Charlotte Hawkins
(Image: ITV)

Charlotte Hawkins Breaks News on Inflation Slowdown: ‘1.7 Percent, Below Bank of England’s Target’

Charlotte Hawkins delivered significant economic news on Good Morning Britain, revealing that inflation had slowed to 1.7 percent in September, told The Mirror. This marked the first time in nearly three years that inflation dropped below the Bank of England’s 2 percent target. The development was elaborated on by Jonathan Swain, reporting from Penge, who explained the implications of the data.

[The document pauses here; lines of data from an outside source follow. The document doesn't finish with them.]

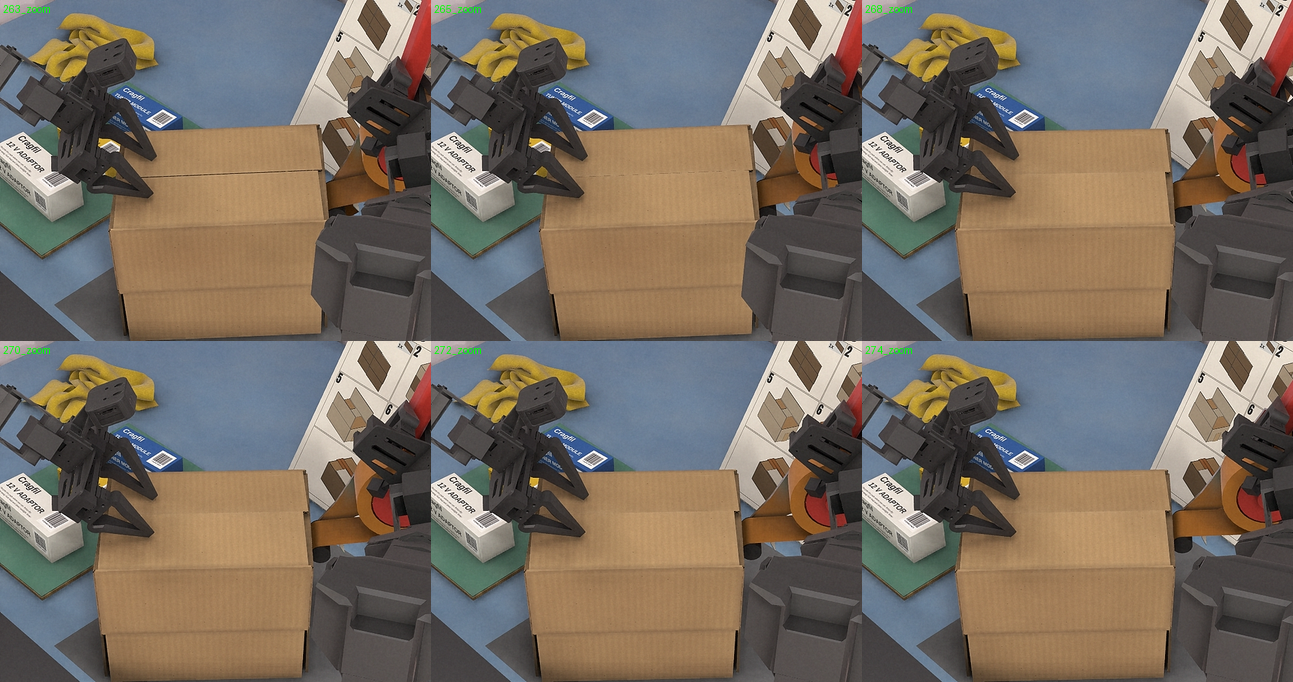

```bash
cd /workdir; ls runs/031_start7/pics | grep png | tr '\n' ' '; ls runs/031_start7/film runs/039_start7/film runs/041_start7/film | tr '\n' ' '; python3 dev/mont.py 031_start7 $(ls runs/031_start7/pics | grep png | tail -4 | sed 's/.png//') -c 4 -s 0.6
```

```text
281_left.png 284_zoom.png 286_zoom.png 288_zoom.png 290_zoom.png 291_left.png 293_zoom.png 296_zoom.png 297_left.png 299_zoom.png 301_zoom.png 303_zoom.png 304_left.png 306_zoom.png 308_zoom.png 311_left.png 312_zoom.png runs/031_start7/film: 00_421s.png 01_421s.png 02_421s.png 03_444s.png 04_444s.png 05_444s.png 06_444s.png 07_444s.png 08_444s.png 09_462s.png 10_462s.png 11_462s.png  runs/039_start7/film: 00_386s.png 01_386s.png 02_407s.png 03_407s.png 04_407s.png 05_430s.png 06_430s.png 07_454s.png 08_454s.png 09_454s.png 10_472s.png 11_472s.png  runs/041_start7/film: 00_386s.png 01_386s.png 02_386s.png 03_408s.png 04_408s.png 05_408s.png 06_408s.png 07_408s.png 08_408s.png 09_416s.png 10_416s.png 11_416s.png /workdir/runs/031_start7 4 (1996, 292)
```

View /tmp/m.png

“It doesn’t mean things are getting cheaper,” Swain clarified. “It means prices are not rising as fast as they once were. I’ll take you back to October 2022 when inflation was at 11 percent, and that rate has now dropped to 1.7 percent.”

However, Swain noted that despite the lower inflation rate, mortgage rates might not follow the same trend. “Normally, when inflation rates come down, you expect mortgage rates to come down as well. However, that is not necessarily the case,” he explained.

The September inflation figure is particularly crucial, as it will be used to adjust numerous benefit payments, including Universal Credit, in April. These adjustments will affect key support mechanisms, including personal independence payments, attendance allowance, and disability living allowance, as well as carer’s allowance, according to The Express.

The Office for National Statistics (ONS) highlighted a significant drop in motor fuel and lubricant prices, which decreased by 10.4% compared to September 2023. The reduction in airfares following the summer travel season also contributed to the overall drop in inflation.

On the other hand, households are still facing elevated prices for food and non-alcoholic beverages, with notable price increases in milk, cheese, eggs, and fruit. Darren Jones, Chief Secretary to the Treasury, acknowledged the slower pace of price rises as “welcome news for millions of families.” He added, “However, there is still more to do to protect working people, which is why we are focused on bringing back growth and restoring economic stability to deliver on the promise of change.”

Interestingly, core inflation, which excludes volatile items like energy, food, alcohol, and tobacco, also saw a decline, sitting at 3.2% in September, down from 3.6% in August. Goods prices fell at a faster rate, dropping to -1.4% last month from -0.9% in August, while services inflation, which had spiked during the summer due to the so-called “Taylor Swift effect,” also slowed from 5.6% to 4.9%.

These combined factors suggest the possibility of an interest rate cut in November, with some experts predicting a reduction of 0.25 percentage points. Speculation of another cut in December remains on the table as well.